Yesterday I filled in a survey as a favour for someone whose daughter is doing a PhD in psychology. The survey is one that is apparently given to members of the prison population and, as part of the PhD project, the researcher is administering the survey to the general population. I didn’t ask too many questions about the project since it was an anonymous survey, but of course I was curious. I wondered if it was a project that sought to trace similarities or differences between the two populations. My curiosity was further piqued when I read the first part of the survey. Aside from demographic information, the survey asked about the extent to which the participants watched television, with a particular emphasis on crime genres. It asked the respondent to indicate whether they had watched any of the listed programs. They were all forensic-based programs, whether drama or non-fiction, and I refrained from writing ‘not if you threatened to remove my toenails!’ next to CSI and its franchises. The survey offered space for the respondent to write down any other ‘crime’ programs s/he had watched. I debated whether Oz was a crime show, since it didn’t focus on criminal investigation. In the same vein, I had an internal debate about whether to write down The Sopranos. This is what happens when you think about television and genre on a regular basis, you start to complain that the creators of psychological surveys haven’t addressed genre hybridity in their attempt to assess the criminal propensities of the general population from their television viewing habits.
Then I began to be suspicious that I was taking part in a dubious Effects/Cultivation Theory study because the next few questions asked me to assess the extent to which I believed I knew about forensic science (nothing) and criminal investigation (next to nothing). It was only because I like the person who asked me to fill in the survey that I didn’t toss the whole thing in the bin then and there.
The second part of the survey asked a number of questions about the respondent’s perception of their illegal activities. For the purposes of the survey in its ‘general’ population incarnation, jaywalking or lying could be considered illegal. Luckily, I have stolen 1 ¼ dozen eggs in my life time, so I didn’t have to resort to such sophistry so the researcher might glean insight into the criminal mind.

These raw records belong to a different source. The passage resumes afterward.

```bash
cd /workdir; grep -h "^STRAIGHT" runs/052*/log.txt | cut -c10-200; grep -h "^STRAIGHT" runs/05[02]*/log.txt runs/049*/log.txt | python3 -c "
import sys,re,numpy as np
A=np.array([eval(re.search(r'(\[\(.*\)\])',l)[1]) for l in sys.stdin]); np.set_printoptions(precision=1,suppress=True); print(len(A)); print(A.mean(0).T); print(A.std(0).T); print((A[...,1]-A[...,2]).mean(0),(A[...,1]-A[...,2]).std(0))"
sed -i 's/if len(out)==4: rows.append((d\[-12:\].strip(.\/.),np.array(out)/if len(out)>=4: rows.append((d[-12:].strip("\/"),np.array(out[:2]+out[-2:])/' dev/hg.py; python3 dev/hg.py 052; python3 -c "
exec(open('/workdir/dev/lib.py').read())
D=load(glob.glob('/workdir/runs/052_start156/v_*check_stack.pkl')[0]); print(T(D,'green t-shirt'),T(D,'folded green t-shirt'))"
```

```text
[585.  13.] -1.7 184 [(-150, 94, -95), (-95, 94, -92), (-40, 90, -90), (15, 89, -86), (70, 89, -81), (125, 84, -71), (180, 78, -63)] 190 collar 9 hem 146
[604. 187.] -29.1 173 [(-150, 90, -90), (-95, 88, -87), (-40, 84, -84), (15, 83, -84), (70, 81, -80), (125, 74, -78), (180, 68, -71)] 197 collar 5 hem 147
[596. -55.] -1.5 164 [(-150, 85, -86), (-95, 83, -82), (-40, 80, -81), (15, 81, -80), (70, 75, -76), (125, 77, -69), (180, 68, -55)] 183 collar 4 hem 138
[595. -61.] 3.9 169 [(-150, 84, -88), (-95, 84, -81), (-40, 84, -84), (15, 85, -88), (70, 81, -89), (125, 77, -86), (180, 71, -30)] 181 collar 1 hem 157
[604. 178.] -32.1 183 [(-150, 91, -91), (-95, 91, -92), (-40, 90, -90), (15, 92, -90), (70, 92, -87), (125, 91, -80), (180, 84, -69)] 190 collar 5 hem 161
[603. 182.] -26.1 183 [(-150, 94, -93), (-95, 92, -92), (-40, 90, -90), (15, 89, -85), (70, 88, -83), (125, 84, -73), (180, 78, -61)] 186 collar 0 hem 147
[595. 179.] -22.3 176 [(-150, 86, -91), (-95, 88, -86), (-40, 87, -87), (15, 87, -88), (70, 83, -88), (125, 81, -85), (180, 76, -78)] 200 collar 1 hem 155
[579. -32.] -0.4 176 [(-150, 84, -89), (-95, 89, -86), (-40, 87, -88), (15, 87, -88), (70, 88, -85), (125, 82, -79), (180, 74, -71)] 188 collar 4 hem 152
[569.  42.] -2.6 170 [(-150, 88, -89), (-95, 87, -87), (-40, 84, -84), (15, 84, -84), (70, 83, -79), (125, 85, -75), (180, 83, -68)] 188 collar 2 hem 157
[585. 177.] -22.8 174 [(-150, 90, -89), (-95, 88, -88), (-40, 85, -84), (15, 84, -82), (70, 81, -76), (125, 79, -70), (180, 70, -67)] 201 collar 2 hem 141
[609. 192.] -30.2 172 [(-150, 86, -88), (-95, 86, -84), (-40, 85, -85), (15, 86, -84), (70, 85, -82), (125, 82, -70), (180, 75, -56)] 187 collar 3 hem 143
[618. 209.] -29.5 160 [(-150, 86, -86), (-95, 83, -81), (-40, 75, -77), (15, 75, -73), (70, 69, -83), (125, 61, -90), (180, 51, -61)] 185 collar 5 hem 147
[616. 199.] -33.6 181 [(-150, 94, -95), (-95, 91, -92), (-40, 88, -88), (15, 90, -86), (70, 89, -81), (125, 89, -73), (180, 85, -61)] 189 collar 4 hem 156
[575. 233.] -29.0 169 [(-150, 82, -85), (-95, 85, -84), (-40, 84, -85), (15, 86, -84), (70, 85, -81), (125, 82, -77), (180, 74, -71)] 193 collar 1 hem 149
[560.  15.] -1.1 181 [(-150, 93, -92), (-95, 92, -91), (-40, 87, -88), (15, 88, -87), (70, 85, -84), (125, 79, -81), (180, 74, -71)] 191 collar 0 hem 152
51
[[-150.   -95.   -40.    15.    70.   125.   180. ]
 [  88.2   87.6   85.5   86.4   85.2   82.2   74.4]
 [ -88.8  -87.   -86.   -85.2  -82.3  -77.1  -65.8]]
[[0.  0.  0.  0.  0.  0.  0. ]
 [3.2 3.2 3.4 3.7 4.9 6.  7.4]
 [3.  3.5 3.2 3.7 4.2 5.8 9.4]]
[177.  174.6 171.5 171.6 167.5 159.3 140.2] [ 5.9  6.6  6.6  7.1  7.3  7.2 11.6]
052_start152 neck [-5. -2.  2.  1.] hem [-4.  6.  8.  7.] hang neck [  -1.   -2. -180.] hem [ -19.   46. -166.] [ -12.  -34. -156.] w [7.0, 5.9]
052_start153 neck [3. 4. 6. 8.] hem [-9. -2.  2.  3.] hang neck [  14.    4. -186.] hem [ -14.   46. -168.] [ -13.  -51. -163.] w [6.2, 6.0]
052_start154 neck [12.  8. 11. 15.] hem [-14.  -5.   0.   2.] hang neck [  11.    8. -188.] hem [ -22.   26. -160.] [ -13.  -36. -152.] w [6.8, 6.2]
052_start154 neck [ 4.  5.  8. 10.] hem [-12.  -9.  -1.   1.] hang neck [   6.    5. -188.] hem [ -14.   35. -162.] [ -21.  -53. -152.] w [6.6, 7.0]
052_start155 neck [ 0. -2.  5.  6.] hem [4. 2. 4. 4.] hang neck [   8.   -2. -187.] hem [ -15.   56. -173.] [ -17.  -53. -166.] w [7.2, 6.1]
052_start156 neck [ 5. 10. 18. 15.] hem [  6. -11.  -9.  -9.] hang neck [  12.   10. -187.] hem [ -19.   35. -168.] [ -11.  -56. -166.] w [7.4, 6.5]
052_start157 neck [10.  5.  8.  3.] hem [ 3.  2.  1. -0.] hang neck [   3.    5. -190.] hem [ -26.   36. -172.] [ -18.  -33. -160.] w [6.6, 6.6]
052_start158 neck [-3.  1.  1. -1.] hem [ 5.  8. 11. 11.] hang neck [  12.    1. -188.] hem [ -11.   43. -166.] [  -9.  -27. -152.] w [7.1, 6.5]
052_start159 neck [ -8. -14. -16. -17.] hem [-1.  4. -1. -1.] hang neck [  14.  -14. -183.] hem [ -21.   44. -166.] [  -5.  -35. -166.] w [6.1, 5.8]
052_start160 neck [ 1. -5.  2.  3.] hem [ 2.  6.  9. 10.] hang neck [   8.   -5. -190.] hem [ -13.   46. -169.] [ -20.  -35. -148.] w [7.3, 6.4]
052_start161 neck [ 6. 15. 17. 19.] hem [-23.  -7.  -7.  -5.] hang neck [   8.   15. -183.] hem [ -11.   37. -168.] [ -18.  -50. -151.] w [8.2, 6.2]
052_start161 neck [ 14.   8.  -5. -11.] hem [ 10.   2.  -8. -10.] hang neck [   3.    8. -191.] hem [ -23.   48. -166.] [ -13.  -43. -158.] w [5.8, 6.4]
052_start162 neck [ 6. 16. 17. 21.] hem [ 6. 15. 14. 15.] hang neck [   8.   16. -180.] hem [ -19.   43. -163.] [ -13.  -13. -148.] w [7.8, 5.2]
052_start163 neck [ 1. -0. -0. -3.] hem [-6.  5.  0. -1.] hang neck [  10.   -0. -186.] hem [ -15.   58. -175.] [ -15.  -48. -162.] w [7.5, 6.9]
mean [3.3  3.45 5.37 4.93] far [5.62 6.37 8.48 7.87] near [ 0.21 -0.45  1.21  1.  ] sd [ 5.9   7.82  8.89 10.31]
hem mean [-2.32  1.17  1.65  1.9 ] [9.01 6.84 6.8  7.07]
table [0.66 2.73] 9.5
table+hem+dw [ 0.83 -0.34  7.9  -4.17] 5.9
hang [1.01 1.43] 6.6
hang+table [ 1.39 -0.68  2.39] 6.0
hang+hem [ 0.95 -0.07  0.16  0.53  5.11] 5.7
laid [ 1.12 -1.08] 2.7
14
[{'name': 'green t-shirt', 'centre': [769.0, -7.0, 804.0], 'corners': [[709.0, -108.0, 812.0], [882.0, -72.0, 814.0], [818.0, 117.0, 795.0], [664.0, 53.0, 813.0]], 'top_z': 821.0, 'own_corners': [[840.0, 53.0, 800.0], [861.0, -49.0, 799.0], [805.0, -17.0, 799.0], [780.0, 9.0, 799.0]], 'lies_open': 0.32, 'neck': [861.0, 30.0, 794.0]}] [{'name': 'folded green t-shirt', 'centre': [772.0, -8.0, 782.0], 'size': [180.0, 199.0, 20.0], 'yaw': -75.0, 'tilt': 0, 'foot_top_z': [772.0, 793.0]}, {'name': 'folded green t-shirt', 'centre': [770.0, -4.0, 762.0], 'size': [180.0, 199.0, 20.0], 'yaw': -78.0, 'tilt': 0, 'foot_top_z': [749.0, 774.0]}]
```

The survey asked whether the respondent blamed society for his or her resorting to illegal acts. Here I refrained from writing an essay on entrenched structural inequalities—but only just. One of the other questions I remember concerned the extent to which the respondent might rationalise his or her criminal activity as harmless by comparing it to the large scale corruption that occurs in state and corporate enterprises. For a brief moment I wondered if I should feel worse about my egg thievery, but then I realised I have already expressed more regret about that than the AWB and Federal Government ever have over their role in the distortion of the UN Oil for Food Program.
Before I put the survey in the envelope and handed it over, I began to go through my answers, trying to second guess how they might expose something psychologically untoward about me. I stopped when I realised I had probably already revealed an untreatable degree of perversity when I’d circled a grammatical error in one of the questions, and perhaps something else when I’d crossed out a row of unnecessary and confusing numbers.
3 comments:
oh my god - you rock.
i'm laughing and laughing...
do you want to fill out my graduate directions survey for me? It promises cash prizes.
Cash prizes?! That's it, I'm never filling in a survey gratis again.